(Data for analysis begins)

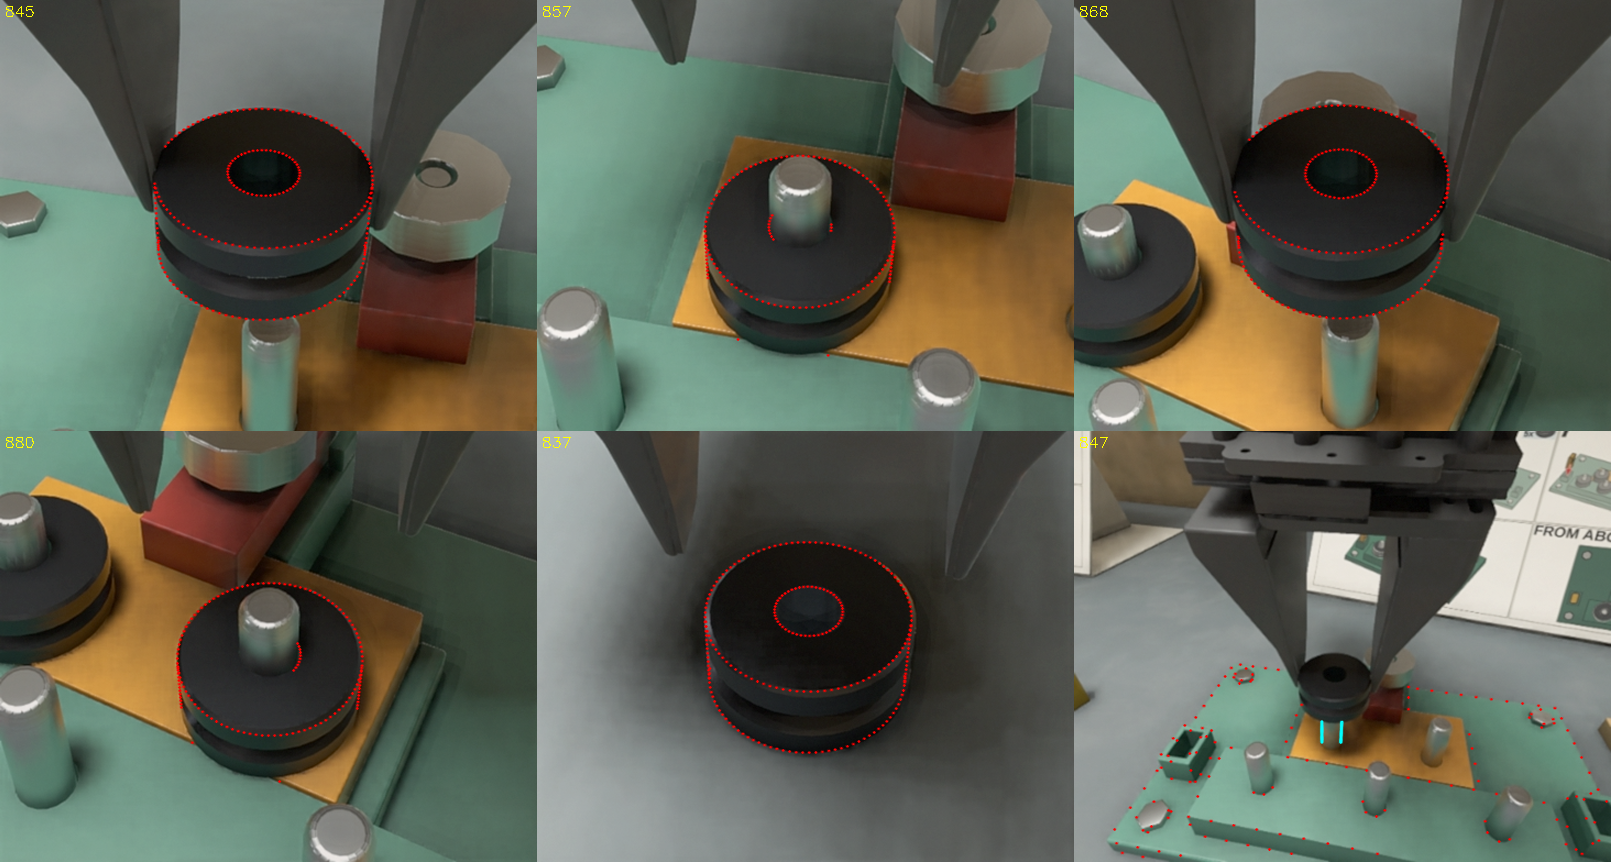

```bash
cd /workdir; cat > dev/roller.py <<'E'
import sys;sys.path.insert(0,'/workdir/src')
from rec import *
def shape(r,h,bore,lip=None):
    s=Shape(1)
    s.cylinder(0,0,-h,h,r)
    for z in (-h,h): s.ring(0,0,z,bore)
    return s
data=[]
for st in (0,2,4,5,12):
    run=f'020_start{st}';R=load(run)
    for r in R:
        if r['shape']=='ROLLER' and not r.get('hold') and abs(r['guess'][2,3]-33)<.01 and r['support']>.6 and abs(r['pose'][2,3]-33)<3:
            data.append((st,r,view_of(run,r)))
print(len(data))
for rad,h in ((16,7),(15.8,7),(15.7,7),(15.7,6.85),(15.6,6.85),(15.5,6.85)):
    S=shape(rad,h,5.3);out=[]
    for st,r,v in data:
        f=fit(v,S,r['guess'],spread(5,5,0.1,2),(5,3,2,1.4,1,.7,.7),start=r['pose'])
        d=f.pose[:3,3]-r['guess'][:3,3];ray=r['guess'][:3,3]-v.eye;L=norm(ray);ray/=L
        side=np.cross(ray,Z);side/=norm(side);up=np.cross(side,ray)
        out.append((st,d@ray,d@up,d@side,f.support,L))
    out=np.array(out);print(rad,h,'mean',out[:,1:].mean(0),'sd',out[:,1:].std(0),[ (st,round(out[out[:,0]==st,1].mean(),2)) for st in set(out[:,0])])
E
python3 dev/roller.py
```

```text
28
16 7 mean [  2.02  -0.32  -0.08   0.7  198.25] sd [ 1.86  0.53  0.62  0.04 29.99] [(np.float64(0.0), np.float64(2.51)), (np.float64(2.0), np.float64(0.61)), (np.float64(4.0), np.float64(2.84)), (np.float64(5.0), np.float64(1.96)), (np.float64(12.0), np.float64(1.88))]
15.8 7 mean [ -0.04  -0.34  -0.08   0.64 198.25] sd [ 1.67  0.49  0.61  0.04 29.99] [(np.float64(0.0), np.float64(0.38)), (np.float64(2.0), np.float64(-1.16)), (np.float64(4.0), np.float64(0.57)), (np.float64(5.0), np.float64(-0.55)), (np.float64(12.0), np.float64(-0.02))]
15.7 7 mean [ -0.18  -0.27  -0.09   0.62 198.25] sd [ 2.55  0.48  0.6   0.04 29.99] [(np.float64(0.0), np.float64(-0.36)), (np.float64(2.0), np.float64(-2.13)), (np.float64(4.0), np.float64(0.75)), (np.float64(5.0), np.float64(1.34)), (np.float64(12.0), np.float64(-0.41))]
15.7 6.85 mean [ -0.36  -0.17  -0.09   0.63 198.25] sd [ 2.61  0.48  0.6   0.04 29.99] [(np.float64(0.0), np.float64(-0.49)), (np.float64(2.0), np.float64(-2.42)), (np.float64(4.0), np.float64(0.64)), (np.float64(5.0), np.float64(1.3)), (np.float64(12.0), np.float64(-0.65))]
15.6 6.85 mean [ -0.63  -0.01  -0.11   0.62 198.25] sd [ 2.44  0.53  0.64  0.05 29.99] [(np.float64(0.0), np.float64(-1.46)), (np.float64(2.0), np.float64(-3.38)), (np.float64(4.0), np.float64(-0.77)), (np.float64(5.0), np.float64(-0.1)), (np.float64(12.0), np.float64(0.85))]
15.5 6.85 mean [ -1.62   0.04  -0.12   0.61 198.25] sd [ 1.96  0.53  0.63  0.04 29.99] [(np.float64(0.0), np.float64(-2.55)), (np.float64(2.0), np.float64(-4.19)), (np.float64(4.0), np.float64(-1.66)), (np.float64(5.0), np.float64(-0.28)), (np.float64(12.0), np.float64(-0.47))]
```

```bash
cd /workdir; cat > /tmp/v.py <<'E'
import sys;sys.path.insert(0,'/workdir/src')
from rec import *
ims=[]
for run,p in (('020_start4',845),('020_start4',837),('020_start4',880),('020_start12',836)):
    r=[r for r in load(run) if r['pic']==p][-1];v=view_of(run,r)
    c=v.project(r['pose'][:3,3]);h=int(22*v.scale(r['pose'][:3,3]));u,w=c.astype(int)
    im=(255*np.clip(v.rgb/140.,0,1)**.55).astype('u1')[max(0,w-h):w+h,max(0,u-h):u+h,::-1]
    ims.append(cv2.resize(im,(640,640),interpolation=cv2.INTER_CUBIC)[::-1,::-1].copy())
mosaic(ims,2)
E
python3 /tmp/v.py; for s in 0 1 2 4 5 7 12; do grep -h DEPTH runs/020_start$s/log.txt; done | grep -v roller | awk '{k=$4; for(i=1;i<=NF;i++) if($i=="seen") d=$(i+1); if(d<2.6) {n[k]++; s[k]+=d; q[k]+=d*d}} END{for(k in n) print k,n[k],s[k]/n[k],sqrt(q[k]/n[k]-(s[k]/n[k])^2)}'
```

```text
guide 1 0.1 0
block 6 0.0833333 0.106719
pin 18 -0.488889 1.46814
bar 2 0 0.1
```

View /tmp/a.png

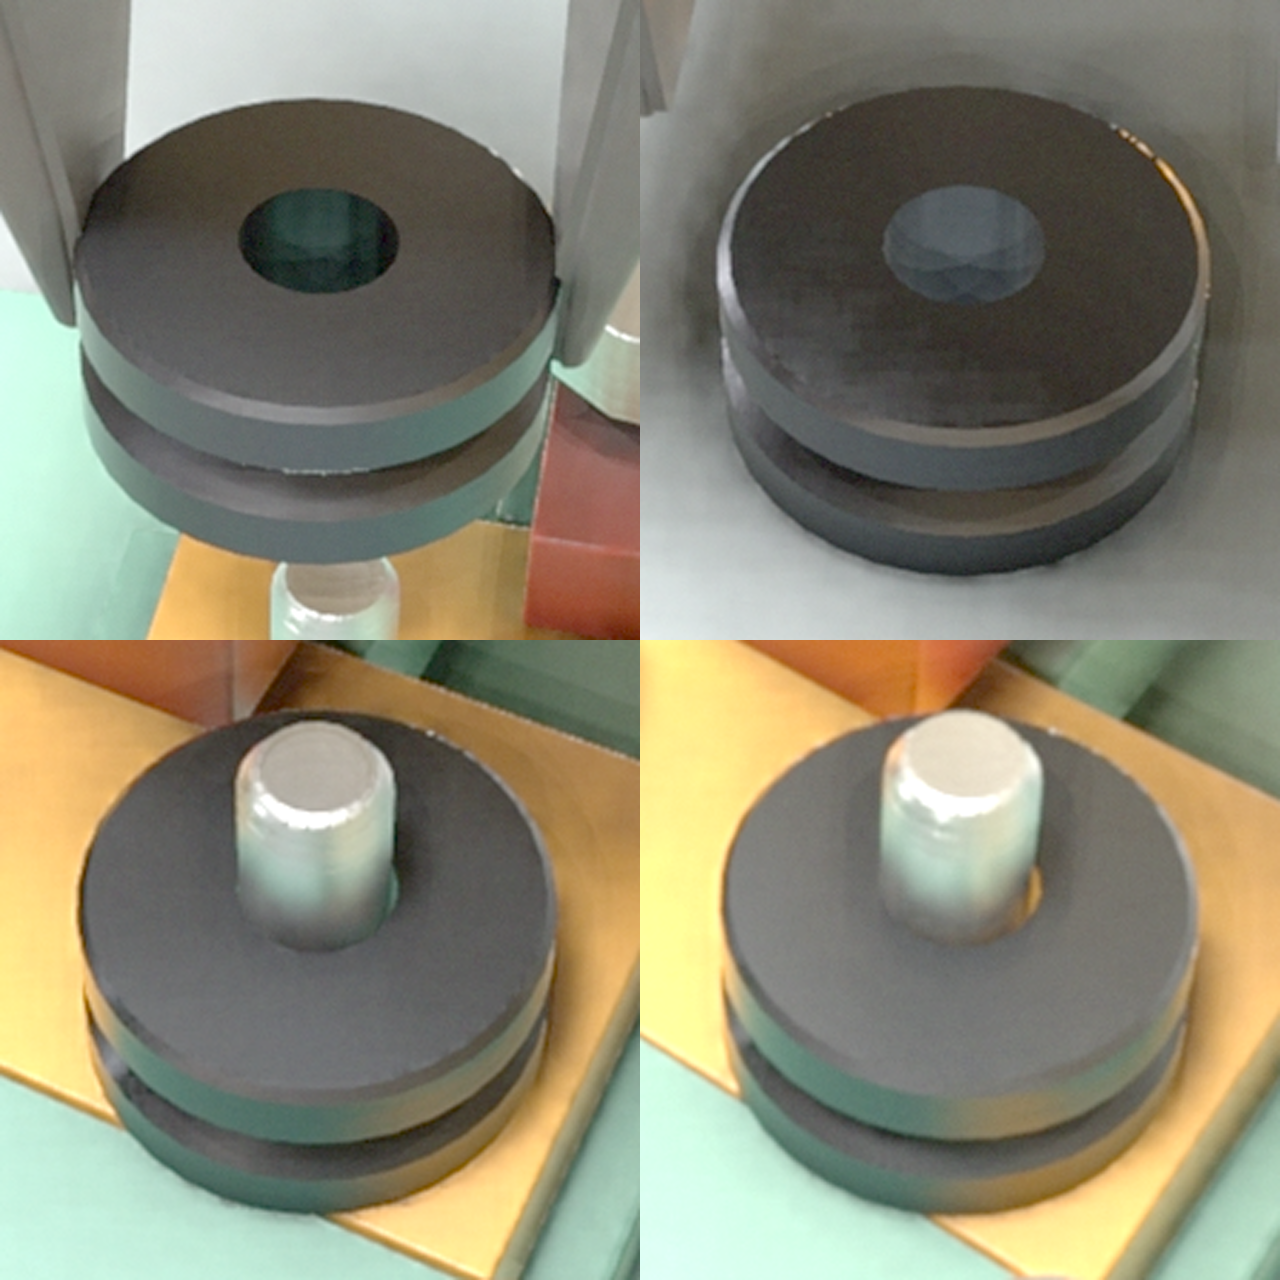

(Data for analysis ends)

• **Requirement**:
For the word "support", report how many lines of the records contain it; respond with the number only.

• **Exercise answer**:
2